Les erreurs stratégiques du Tsar de toutes les Russies
Par Claude Barate*

 

Vladimir Poutine a décidé de rattacher l’Ukraine à la Russie. Non pas à la manière de l’URSS (Une main de fer dans un gant de velours), mais à celle des Tsars (une main de fer dans un gant de fer).
Le maitre du plus grand pays géographique au monde veut encore agrandir son domaine en privant de liberté les peuples qu’il veut intégrer dans sa grande Russie.
Tous les prétextes sont bons pour essayer de justifier, devant son propre peuple, une guerre indigne : les dirigeants ukrainiens seraient des nazis corrompus, ils écraseraient le peuple ukrainien, les forces de l’OTAN seraient trop proches, cette dernière serait agressive…que sais- je encore ! En réalité, malgré des ressources naturelles très importantes (gaz, pétrole ,etc.), le régime russe est incapable d’élever le niveau de vie de ses ressortissants. Il faut donc chercher ailleurs les causes de l’échec, et ainsi détourner le regard de ses propres turpitudes…..
Toutes les fautes dans ce drame ne sont pas du seul côté russe.
Avant d’attaquer, Vladimir Poutine a pris le soin d’écouter ses interlocuteurs occidentaux.
Il n’a attaqué que lorsqu’il a été convaincu par les déclarations de ses interlocuteurs que l’OTAN ne bougerait pas (déclaration de Joe Biden, président des Etats-Unis) que l’Europe ne bougerait pas non plus (parce qu’elle n’est pas une force en soi, qu’ elle n’a aucune volonté sauf à être un marché ouvert au monde entier, que l’Allemagne a sacrifié sa souveraineté énergétique pour devenir dépendante de la Russie dans son approvisionnement en gaz…)

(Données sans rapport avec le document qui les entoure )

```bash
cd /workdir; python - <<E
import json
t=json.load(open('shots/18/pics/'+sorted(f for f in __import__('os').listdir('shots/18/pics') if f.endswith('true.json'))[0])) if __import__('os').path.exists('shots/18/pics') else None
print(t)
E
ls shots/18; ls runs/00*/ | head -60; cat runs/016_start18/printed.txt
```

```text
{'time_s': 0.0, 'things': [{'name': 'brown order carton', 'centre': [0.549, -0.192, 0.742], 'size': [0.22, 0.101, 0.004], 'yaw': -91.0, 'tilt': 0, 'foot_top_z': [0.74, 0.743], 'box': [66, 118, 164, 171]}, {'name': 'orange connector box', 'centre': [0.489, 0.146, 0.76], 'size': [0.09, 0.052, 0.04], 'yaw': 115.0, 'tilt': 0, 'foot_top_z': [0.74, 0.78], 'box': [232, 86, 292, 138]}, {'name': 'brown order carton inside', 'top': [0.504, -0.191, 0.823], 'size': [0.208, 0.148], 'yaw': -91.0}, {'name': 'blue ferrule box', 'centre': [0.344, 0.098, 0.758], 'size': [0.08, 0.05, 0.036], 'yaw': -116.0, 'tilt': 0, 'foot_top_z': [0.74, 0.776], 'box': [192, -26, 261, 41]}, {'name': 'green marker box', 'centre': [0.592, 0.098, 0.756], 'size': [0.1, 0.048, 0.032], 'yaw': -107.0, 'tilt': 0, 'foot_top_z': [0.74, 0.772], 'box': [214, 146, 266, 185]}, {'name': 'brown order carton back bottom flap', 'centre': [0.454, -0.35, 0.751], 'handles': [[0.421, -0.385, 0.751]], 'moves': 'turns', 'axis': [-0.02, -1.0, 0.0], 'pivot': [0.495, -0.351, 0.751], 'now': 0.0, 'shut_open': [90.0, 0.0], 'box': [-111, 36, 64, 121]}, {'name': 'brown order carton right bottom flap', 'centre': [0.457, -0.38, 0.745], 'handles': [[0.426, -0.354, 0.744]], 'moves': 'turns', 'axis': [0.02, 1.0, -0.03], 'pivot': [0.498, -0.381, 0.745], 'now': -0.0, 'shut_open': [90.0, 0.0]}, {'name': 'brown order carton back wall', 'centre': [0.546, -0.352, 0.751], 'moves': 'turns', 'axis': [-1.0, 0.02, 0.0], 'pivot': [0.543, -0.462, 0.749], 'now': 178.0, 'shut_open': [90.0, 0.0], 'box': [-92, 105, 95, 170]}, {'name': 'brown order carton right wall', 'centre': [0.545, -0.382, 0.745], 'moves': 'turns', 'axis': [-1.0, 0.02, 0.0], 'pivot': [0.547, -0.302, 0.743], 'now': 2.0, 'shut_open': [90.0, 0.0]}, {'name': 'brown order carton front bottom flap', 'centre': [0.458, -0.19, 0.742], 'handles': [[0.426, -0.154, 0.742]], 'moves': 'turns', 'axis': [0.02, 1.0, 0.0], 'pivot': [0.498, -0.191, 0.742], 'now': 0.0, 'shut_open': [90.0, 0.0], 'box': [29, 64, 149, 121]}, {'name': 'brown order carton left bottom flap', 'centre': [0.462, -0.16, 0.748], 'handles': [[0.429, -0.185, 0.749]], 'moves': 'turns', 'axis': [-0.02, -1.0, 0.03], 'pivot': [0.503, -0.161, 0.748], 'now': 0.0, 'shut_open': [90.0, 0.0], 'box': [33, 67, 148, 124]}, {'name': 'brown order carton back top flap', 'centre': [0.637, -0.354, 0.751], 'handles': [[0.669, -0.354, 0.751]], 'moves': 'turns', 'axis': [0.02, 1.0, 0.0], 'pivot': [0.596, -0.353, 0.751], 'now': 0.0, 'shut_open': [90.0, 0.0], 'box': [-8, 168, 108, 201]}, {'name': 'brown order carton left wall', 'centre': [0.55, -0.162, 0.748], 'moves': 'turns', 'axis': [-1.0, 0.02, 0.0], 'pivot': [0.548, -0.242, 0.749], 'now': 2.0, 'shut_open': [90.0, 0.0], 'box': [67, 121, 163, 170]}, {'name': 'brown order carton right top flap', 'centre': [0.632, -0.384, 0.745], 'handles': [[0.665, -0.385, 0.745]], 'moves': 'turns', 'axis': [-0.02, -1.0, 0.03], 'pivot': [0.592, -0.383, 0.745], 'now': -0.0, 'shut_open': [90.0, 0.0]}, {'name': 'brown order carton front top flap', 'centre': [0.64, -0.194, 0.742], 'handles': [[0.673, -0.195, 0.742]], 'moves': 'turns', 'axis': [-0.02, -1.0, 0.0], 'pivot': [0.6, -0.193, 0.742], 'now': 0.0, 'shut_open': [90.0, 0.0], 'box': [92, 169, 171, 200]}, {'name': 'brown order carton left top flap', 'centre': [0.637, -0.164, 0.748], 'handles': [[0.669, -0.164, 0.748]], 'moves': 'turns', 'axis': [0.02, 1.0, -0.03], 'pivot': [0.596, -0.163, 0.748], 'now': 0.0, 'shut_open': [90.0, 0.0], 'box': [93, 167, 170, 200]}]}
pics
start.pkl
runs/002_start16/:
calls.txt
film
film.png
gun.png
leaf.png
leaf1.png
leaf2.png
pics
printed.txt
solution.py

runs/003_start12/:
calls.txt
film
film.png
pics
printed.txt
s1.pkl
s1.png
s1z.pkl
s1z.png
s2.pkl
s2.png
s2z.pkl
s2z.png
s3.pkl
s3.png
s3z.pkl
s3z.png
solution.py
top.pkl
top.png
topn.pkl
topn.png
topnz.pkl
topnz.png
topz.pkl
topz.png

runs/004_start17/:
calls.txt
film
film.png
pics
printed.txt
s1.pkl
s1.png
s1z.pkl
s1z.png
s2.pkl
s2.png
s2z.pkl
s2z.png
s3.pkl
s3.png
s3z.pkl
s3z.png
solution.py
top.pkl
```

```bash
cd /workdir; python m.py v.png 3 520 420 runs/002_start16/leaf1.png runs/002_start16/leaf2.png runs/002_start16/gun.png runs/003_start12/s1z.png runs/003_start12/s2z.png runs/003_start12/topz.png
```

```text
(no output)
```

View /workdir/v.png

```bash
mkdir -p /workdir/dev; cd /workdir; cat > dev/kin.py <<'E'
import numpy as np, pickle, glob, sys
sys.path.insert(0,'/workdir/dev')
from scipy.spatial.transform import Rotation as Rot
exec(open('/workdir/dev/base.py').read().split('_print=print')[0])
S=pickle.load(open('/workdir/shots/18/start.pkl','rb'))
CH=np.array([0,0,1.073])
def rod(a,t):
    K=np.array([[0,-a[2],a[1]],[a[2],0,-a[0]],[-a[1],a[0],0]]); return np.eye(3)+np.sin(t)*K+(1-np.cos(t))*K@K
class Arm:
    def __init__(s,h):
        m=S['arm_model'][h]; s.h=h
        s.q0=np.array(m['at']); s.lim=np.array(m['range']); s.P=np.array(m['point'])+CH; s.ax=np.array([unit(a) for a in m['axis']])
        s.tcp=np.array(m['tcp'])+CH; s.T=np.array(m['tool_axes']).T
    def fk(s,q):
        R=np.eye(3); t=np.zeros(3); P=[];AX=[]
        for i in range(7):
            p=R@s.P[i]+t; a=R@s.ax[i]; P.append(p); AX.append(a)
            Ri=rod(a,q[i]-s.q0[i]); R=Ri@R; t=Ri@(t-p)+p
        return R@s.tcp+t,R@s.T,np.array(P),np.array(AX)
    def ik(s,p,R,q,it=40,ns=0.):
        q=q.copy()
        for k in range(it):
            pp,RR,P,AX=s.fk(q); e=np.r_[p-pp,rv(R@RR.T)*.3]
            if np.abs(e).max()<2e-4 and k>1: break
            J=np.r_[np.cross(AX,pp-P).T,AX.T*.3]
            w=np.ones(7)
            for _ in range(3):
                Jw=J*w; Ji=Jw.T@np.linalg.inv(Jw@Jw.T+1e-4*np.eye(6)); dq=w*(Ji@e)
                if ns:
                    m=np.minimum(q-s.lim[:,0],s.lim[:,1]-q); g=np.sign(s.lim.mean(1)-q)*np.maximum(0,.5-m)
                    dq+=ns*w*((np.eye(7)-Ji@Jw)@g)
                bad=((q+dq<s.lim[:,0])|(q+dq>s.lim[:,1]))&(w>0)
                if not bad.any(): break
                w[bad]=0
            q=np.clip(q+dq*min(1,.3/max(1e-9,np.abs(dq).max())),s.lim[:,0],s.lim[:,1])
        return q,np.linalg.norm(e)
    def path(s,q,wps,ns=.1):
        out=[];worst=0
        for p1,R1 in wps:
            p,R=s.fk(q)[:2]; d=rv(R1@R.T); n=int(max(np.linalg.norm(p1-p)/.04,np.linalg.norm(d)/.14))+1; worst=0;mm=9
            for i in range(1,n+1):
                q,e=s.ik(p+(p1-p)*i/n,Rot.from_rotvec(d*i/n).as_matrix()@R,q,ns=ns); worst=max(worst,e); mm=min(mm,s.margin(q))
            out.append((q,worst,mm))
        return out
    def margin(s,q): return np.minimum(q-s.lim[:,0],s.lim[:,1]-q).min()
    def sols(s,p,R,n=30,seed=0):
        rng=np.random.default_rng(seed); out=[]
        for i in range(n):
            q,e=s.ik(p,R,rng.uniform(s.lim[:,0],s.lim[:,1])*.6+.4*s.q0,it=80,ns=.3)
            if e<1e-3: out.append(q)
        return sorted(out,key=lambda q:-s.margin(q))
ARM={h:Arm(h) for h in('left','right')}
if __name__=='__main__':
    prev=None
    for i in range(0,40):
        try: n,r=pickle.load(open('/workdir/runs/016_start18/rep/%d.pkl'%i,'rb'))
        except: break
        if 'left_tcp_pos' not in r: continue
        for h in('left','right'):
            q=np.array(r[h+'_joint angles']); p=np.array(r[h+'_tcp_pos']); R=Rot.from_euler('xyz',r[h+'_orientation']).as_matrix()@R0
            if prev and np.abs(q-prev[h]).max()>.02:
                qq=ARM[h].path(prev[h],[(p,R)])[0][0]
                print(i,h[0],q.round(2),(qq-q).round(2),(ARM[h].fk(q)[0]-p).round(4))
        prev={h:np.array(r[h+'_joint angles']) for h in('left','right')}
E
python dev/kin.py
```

Peut-être Vladimir Poutine gagnera- t-il son pari sur l’Ukraine, les forces en présence étant si disproportionnées… Peut- être malgré une résistance héroïque et remarquable, les Ukrainiens, trop seuls, n’arriveront pas à faire reculer l’ogre russe…
Mais, s’il est bon tacticien, le maitre du Kremlin, a d’ores et déjà commis des erreurs stratégiques majeures.
D’abord, il vient de démontrer aux peuples de l’Europe, que « l’Histoire n’est pas finie », que l’Europe doit affirmer avec son identité , sa volonté d’être indépendante et forte, qu’elle doit organiser sa propre défense de manière autonome, sans quitter l’alliance de l’OTAN, mais sous la forme d’un pilier européen autonome de l’OTAN. L’Allemagne ne peut plus désormais, comme elle l’a fait dans le passé, s’opposer à la création de cette défense européenne et rester uniquement sous la protection américaine avec les conséquences induites que cela entraine. L’agression de Vladimir Poutine a démontré la nécessité d’une Europe forte, indépendante de ses alliés américains et de ses fournisseurs russes. Il voulait une Europe faible, il devra avoir désormais devant lui une force bien supérieure à la sienne.
Ensuite, cette démarche sauvage, est condamnée par l’ensemble du monde.
Rejeté désormais par le monde Occidental, Vladimir Poutine n’ a d’autre choix que de se jeter dans les bras de la Chine, commettant une erreur stratégique majeure.
La Russie, plus grand pays géographique au monde, est, malgré ses près de 150 millions d’habitants, un nain économique avec un produit intérieur brut égal à celui de l’Espagne avec trois fois moins d’habitants… Quant à ses ressources naturelles, si elles ont servi à moderniser son armée, elles profitent surtout aux oligarques… et à quelques autres ! Bref la Russie est une incontestable puissance… mais régionale.
Est-il raisonnable pour elle, de se mettre dans les bras d’une Chine qui a dix fois plus de population, qui est désormais une puissance internationale incontestable, au plan économique comme au plan militaire, mais qui a besoin de territoires nouveaux pour se développer… et qui pourrait être tentée à tout moment de les trouver dans les terres quasiment vierges de la Russie qui la jouxtent.